Nel 2026 l’SPD presenterà una proposta di riforma dell’imposta di successione focalizzata sui grandi patrimoni. Lo ha annunciato il capogruppo in parlamento Matthias Miersch, parlando con il Rheinischen Post (RP).

Miersch ha precisato che l’obiettivo è colpire solo le eredità milionarie e non i beni di famiglia. Chi ricevesse in eredità un appartamento o la casa dei genitori, insomma, non rischierà nulla.
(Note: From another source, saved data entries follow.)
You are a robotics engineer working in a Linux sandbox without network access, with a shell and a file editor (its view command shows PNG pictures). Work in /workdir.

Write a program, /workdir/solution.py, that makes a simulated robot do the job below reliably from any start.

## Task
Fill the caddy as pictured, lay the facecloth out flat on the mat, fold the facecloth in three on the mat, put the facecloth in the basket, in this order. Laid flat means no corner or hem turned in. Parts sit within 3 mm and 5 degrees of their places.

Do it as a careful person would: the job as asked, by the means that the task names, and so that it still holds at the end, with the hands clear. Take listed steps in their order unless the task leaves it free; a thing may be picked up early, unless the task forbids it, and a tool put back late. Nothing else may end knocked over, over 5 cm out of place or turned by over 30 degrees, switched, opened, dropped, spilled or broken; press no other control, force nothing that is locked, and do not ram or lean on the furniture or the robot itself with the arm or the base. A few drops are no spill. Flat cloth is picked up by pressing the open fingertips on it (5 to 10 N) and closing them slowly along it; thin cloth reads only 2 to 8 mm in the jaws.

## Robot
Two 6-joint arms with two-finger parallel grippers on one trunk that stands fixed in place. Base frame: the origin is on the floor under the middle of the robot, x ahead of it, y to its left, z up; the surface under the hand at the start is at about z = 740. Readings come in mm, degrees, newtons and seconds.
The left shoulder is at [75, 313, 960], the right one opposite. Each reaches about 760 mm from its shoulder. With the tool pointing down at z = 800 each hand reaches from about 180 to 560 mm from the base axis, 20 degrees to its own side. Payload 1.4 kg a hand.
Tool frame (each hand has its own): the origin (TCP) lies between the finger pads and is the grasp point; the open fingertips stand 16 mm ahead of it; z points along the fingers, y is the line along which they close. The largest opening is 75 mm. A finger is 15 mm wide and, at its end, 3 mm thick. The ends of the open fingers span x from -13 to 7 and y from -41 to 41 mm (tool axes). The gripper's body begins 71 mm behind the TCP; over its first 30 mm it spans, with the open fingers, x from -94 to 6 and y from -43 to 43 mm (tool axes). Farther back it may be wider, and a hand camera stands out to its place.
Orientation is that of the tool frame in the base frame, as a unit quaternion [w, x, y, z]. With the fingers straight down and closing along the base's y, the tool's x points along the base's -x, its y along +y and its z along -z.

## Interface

La riforma dell’SPD intende inoltre alleggerire il carico fiscale sui redditi piccoli e medi.

“Gli eredi di grandi patrimoni devono contribuire di più al bene comune”

“Gli eredi di grandi patrimoni devono contribuire di più al bene comune, è una questione di giustizia”, ha sottolineato il capogruppo socialdemocratico.

Secondo Miersch il paradosso è che, attualmente, ci sarebbero “troppe scappatoie” che consentono ai superricchi di evitare l’imposta, mentre invece i “normali” eredi continuano a essere tassati.

Il presidente del gruppo SPD ha citato, a questo proposito, esempi internazionali di come sia possibile proteggere le imprese e al tempo stesso tassare in modo più equo le grandi eredità.

Le critiche dell’Unione: “Siete nemici delle prestazioni”

La proposta di aumentare l’imposta di successione per i grandi patrimoni ha incontrato opposizione immediata da parte dell’Unione, partner di coalizione dell’SPD. Alexander Hoffmann, capogruppo CSU in parlamento, l’ha definita ad esempio “nemica delle prestazioni”, sostenendo che per stimolare crescita e investimenti servano regole favorevoli alla produttività.

La CSU propone di anticipare piuttosto la riforma fiscale sulle imprese, ritenendo prioritaria la stabilità economica rispetto a un incremento immediato della tassazione sui grandi patrimoni.